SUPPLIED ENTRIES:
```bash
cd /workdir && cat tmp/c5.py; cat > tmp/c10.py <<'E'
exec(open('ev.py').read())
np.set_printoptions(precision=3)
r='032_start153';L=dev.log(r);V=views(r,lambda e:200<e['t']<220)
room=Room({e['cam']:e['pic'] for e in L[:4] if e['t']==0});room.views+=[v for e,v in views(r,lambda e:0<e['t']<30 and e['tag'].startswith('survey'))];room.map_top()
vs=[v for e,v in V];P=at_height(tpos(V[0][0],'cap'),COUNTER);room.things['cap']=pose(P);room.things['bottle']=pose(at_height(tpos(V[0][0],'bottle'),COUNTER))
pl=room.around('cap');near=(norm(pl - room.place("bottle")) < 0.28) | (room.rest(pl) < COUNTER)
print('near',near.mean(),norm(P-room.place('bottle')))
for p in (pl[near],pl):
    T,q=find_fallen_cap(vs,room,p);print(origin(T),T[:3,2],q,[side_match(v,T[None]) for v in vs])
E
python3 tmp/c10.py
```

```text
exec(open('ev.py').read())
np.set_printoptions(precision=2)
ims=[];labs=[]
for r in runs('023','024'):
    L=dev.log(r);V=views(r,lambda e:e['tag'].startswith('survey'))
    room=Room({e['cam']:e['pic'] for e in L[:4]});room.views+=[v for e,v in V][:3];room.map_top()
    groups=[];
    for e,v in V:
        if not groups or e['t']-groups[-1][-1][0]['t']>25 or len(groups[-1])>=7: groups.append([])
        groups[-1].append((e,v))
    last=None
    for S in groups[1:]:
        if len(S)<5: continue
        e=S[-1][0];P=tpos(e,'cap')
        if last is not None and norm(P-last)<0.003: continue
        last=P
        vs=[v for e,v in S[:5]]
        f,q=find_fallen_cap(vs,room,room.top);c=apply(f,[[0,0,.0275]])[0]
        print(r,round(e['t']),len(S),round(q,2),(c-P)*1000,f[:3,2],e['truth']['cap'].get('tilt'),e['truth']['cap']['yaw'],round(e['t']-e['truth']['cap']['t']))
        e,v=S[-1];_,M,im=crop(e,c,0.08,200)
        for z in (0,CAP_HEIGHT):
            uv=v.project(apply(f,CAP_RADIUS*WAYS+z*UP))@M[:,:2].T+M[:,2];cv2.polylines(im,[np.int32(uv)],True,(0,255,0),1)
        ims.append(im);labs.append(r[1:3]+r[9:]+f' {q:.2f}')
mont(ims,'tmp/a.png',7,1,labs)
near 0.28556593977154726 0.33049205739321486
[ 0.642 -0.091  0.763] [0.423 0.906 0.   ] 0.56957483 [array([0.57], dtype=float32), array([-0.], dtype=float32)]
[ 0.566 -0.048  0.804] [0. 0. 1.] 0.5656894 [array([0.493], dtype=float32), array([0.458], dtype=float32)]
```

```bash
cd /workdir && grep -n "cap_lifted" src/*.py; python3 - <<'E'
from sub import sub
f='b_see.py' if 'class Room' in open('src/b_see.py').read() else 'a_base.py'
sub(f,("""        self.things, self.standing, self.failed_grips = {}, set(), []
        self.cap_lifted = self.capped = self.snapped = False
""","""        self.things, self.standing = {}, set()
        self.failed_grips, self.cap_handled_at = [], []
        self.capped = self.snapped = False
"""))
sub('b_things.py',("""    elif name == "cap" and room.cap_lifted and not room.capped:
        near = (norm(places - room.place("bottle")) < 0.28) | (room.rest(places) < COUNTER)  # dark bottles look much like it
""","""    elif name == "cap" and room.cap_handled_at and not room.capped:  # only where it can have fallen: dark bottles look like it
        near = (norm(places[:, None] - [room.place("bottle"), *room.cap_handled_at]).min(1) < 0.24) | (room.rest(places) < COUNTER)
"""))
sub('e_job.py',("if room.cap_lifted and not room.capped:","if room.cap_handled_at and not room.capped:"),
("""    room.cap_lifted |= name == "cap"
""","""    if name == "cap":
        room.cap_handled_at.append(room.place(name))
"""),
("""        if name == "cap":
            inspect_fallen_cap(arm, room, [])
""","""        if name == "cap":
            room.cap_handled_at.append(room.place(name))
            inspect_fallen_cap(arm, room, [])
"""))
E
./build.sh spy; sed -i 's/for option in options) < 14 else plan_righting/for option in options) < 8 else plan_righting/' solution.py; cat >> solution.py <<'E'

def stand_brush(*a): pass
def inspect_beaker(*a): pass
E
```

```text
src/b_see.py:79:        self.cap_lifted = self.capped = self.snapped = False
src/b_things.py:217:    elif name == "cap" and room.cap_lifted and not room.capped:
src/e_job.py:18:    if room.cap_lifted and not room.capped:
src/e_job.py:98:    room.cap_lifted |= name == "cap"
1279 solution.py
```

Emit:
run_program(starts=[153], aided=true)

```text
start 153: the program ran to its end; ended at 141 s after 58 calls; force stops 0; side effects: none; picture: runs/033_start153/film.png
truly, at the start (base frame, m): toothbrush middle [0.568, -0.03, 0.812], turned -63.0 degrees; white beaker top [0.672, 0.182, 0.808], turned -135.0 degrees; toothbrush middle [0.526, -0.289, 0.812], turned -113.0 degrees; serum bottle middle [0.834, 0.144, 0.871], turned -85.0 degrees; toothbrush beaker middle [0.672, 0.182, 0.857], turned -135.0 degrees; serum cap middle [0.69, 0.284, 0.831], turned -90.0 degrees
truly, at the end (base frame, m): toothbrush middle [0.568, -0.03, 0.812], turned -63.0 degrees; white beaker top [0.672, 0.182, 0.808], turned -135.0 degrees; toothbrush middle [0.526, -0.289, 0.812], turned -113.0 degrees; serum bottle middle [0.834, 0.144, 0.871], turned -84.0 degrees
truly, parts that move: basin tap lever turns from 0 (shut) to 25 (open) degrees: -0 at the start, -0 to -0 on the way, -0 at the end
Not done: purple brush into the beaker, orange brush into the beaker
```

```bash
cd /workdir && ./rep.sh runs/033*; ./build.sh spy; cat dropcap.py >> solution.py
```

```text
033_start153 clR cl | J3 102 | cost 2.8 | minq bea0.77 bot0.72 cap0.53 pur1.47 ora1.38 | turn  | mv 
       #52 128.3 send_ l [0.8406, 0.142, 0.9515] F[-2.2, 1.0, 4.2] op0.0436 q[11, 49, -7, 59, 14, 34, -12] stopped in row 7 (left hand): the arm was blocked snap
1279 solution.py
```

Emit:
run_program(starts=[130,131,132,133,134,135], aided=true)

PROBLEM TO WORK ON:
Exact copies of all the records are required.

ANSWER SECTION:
```bash
cd /workdir && cat tmp/c5.py; cat > tmp/c10.py <<'E'
exec(open('ev.py').read())
np.set_printoptions(precision=3)
r='032_start153';L=dev.log(r);V=views(r,lambda e:200<e['t']<220)
room=Room({e['cam']:e['pic'] for e in L[:4] if e['t']==0});room.views+=[v for e,v in views(r,lambda e:0<e['t']<30 and e['tag'].startswith('survey'))];room.map_top()
vs=[v for e,v in V];P=at_height(tpos(V[0][0],'cap'),COUNTER);room.things['cap']=pose(P);room.things['bottle']=pose(at_height(tpos(V[0][0],'bottle'),COUNTER))
pl=room.around('cap');near=(norm(pl - room.place("bottle")) < 0.28) | (room.rest(pl) < COUNTER)
print('near',near.mean(),norm(P-room.place('bottle')))
for p in (pl[near],pl):
    T,q=find_fallen_cap(vs,room,p);print(origin(T),T[:3,2],q,[side_match(v,T[None]) for v in vs])
E
python3 tmp/c10.py
```

```text
exec(open('ev.py').read())
np.set_printoptions(precision=2)
ims=[];labs=[]
for r in runs('023','024'):
    L=dev.log(r);V=views(r,lambda e:e['tag'].startswith('survey'))
    room=Room({e['cam']:e['pic'] for e in L[:4]});room.views+=[v for e,v in V][:3];room.map_top()
    groups=[];
    for e,v in V:
        if not groups or e['t']-groups[-1][-1][0]['t']>25 or len(groups[-1])>=7: groups.append([])
        groups[-1].append((e,v))
    last=None
    for S in groups[1:]:
        if len(S)<5: continue
        e=S[-1][0];P=tpos(e,'cap')
        if last is not None and norm(P-last)<0.003: continue
        last=P
        vs=[v for e,v in S[:5]]
        f,q=find_fallen_cap(vs,room,room.top);c=apply(f,[[0,0,.0275]])[0]
        print(r,round(e['t']),len(S),round(q,2),(c-P)*1000,f[:3,2],e['truth']['cap'].get('tilt'),e['truth']['cap']['yaw'],round(e['t']-e['truth']['cap']['t']))
        e,v=S[-1];_,M,im=crop(e,c,0.08,200)
        for z in (0,CAP_HEIGHT):
            uv=v.project(apply(f,CAP_RADIUS*WAYS+z*UP))@M[:,:2].T+M[:,2];cv2.polylines(im,[np.int32(uv)],True,(0,255,0),1)
        ims.append(im);labs.append(r[1:3]+r[9:]+f' {q:.2f}')
mont(ims,'tmp/a.png',7,1,labs)
near 0.28556593977154726 0.33049205739321486
[ 0.642 -0.091  0.763] [0.423 0.906 0.   ] 0.56957483 [array([0.57], dtype=float32), array([-0.], dtype=float32)]
[ 0.566 -0.048  0.804] [0. 0. 1.] 0.5656894 [array([0.493], dtype=float32), array([0.458], dtype=float32)]
```

```bash
cd /workdir && grep -n "cap_lifted" src/*.py; python3 - <<'E'
from sub import sub
f='b_see.py' if 'class Room' in open('src/b_see.py').read() else 'a_base.py'
sub(f,("""        self.things, self.standing, self.failed_grips = {}, set(), []
        self.cap_lifted = self.capped = self.snapped = False
""","""        self.things, self.standing = {}, set()
        self.failed_grips, self.cap_handled_at = [], []
        self.capped = self.snapped = False
"""))
sub('b_things.py',("""    elif name == "cap" and room.cap_lifted and not room.capped:
        near = (norm(places - room.place("bottle")) < 0.28) | (room.rest(places) < COUNTER)  # dark bottles look much like it
""","""    elif name == "cap" and room.cap_handled_at and not room.capped:  # only where it can have fallen: dark bottles look like it
        near = (norm(places[:, None] - [room.place("bottle"), *room.cap_handled_at]).min(1) < 0.24) | (room.rest(places) < COUNTER)
"""))
sub('e_job.py',("if room.cap_lifted and not room.capped:","if room.cap_handled_at and not room.capped:"),
("""    room.cap_lifted |= name == "cap"
""","""    if name == "cap":
        room.cap_handled_at.append(room.place(name))
"""),
("""        if name == "cap":
            inspect_fallen_cap(arm, room, [])
""","""        if name == "cap":
            room.cap_handled_at.append(room.place(name))
            inspect_fallen_cap(arm, room, [])
"""))
E
./build.sh spy; sed -i 's/for option in options) < 14 else plan_righting/for option in options) < 8 else plan_righting/' solution.py; cat >> solution.py <<'E'

def stand_brush(*a): pass
def inspect_beaker(*a): pass
E
```

```text
src/b_see.py:79:        self.cap_lifted = self.capped = self.snapped = False
src/b_things.py:217:    elif name == "cap" and room.cap_lifted and not room.capped:
src/e_job.py:18:    if room.cap_lifted and not room.capped:
src/e_job.py:98:    room.cap_lifted |= name == "cap"
1279 solution.py
```

Emit:
run_program(starts=[153], aided=true)

```text
start 153: the program ran to its end; ended at 141 s after 58 calls; force stops 0; side effects: none; picture: runs/033_start153/film.png
truly, at the start (base frame, m): toothbrush middle [0.568, -0.03, 0.812], turned -63.0 degrees; white beaker top [0.672, 0.182, 0.808], turned -135.0 degrees; toothbrush middle [0.526, -0.289, 0.812], turned -113.0 degrees; serum bottle middle [0.834, 0.144, 0.871], turned -85.0 degrees; toothbrush beaker middle [0.672, 0.182, 0.857], turned -135.0 degrees; serum cap middle [0.69, 0.284, 0.831], turned -90.0 degrees
truly, at the end (base frame, m): toothbrush middle [0.568, -0.03, 0.812], turned -63.0 degrees; white beaker top [0.672, 0.182, 0.808], turned -135.0 degrees; toothbrush middle [0.526, -0.289, 0.812], turned -113.0 degrees; serum bottle middle [0.834, 0.144, 0.871], turned -84.0 degrees
truly, parts that move: basin tap lever turns from 0 (shut) to 25 (open) degrees: -0 at the start, -0 to -0 on the way, -0 at the end
Not done: purple brush into the beaker, orange brush into the beaker
```

```bash
cd /workdir && ./rep.sh runs/033*; ./build.sh spy; cat dropcap.py >> solution.py
```

```text
033_start153 clR cl | J3 102 | cost 2.8 | minq bea0.77 bot0.72 cap0.53 pur1.47 ora1.38 | turn  | mv 
       #52 128.3 send_ l [0.8406, 0.142, 0.9515] F[-2.2, 1.0, 4.2] op0.0436 q[11, 49, -7, 59, 14, 34, -12] stopped in row 7 (left hand): the arm was blocked snap
1279 solution.py
```

Emit:
run_program(starts=[130,131,132,133,134,135], aided=true)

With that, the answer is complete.